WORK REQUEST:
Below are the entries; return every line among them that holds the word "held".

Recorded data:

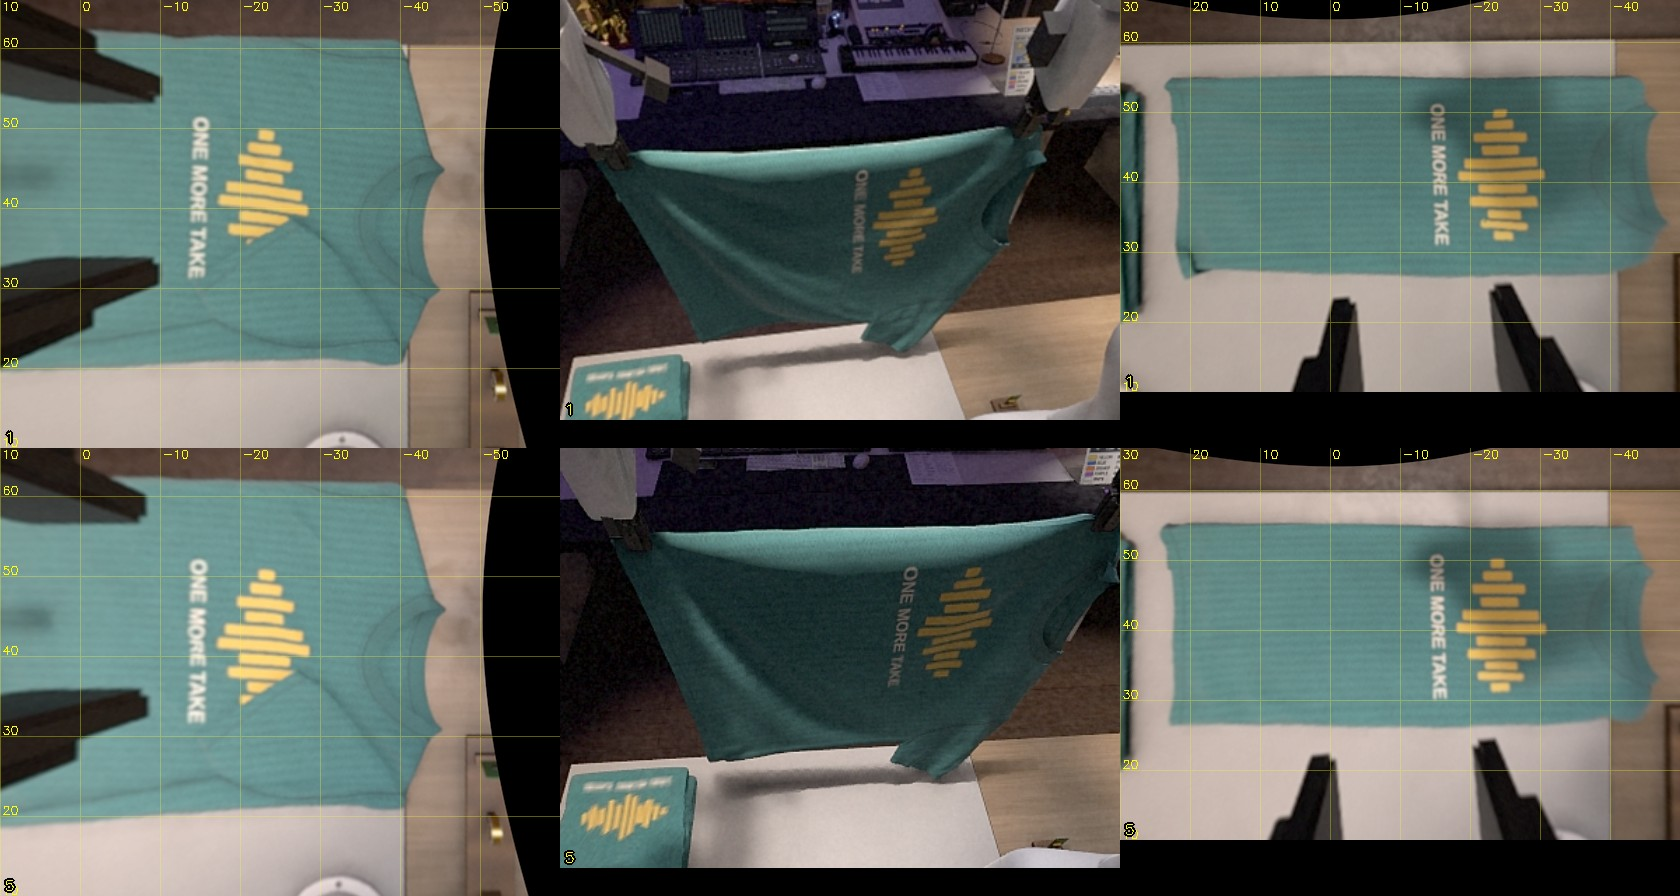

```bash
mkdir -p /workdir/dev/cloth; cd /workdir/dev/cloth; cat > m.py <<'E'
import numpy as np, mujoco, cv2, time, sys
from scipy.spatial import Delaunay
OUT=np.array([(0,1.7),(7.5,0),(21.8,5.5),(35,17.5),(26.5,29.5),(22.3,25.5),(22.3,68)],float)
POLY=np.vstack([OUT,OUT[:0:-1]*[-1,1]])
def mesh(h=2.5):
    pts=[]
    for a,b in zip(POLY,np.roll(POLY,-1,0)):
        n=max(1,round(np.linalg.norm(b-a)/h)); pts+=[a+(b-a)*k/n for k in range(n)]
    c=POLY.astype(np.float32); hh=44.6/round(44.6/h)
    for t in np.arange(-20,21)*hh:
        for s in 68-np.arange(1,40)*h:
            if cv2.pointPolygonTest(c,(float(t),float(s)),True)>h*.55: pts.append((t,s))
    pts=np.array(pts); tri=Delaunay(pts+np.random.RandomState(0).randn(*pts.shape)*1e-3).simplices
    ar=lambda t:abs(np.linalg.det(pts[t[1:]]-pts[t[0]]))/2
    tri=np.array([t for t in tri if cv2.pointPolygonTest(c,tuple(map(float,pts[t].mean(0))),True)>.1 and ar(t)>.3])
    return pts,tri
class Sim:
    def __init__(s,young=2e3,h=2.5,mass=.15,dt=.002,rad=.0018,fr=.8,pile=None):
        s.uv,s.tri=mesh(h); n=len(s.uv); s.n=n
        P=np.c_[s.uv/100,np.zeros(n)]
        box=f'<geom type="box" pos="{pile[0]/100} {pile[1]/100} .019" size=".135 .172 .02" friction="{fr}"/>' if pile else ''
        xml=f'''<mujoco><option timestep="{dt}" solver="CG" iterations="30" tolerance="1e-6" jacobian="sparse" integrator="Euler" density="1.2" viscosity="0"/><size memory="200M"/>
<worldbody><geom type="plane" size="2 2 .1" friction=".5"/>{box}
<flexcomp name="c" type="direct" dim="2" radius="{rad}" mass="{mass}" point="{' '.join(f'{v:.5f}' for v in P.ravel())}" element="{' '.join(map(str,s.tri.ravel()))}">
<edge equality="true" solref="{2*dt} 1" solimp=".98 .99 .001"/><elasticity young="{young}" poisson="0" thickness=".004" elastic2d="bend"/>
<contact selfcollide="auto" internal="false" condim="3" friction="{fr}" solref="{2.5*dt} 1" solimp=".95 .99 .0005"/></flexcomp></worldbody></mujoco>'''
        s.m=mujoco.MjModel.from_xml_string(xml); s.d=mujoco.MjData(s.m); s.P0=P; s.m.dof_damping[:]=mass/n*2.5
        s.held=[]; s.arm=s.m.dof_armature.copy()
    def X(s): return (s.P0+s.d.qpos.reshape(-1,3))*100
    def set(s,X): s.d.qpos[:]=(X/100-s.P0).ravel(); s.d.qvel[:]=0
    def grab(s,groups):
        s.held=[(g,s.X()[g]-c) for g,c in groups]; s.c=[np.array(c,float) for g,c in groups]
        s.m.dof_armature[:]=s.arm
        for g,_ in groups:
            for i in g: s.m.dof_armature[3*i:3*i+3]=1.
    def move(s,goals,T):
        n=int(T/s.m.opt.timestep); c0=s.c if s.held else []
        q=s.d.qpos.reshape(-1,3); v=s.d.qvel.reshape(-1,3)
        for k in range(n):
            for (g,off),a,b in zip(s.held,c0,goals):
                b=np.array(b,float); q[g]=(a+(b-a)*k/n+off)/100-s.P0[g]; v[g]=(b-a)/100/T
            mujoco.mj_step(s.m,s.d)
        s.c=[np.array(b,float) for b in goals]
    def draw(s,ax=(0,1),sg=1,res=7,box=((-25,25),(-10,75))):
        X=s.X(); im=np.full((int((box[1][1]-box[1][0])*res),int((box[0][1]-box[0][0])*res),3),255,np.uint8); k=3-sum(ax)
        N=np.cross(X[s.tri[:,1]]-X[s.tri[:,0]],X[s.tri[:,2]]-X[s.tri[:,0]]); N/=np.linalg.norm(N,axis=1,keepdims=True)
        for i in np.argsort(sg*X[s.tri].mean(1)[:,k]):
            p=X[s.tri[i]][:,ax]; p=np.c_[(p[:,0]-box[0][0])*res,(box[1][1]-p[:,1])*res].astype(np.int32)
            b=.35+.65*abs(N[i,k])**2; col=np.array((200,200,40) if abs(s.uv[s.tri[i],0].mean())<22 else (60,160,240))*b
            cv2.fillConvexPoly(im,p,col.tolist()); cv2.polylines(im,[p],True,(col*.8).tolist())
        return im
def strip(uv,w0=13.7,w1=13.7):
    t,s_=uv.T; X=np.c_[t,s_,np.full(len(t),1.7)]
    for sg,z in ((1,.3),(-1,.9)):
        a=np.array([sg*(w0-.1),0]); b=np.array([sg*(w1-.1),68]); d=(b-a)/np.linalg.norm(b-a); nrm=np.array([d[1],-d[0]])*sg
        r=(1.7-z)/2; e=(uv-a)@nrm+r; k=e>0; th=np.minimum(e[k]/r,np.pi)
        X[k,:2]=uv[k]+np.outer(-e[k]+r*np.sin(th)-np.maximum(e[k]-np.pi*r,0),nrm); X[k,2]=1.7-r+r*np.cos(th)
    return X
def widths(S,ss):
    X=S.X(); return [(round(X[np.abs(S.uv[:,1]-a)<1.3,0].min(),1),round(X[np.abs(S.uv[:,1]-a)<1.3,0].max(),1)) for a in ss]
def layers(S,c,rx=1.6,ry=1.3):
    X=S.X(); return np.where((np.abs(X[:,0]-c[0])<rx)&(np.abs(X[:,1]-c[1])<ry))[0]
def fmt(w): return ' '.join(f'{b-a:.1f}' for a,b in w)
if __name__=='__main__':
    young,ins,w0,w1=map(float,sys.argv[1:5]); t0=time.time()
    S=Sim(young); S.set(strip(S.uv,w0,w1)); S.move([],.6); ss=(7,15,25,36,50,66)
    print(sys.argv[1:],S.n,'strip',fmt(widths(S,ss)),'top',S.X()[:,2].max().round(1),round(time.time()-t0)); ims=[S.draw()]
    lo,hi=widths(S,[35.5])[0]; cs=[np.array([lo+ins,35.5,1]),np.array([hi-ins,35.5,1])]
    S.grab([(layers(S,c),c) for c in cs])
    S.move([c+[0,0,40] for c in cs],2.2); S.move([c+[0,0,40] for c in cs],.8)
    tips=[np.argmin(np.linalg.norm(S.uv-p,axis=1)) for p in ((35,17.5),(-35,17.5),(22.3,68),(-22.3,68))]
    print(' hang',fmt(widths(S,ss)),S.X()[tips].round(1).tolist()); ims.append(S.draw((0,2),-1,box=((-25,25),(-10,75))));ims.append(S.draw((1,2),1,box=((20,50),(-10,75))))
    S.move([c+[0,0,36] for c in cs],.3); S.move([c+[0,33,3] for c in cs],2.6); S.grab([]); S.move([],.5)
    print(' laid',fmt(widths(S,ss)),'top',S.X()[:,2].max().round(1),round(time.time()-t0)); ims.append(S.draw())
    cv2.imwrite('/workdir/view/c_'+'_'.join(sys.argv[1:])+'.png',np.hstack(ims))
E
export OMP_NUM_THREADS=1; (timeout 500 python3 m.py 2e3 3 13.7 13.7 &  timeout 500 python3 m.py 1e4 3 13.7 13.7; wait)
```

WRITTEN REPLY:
        s.held=[]; s.arm=s.m.dof_armature.copy()
        s.held=[(g,s.X()[g]-c) for g,c in groups]; s.c=[np.array(c,float) for g,c in groups]
        n=int(T/s.m.opt.timestep); c0=s.c if s.held else []
            for (g,off),a,b in zip(s.held,c0,goals):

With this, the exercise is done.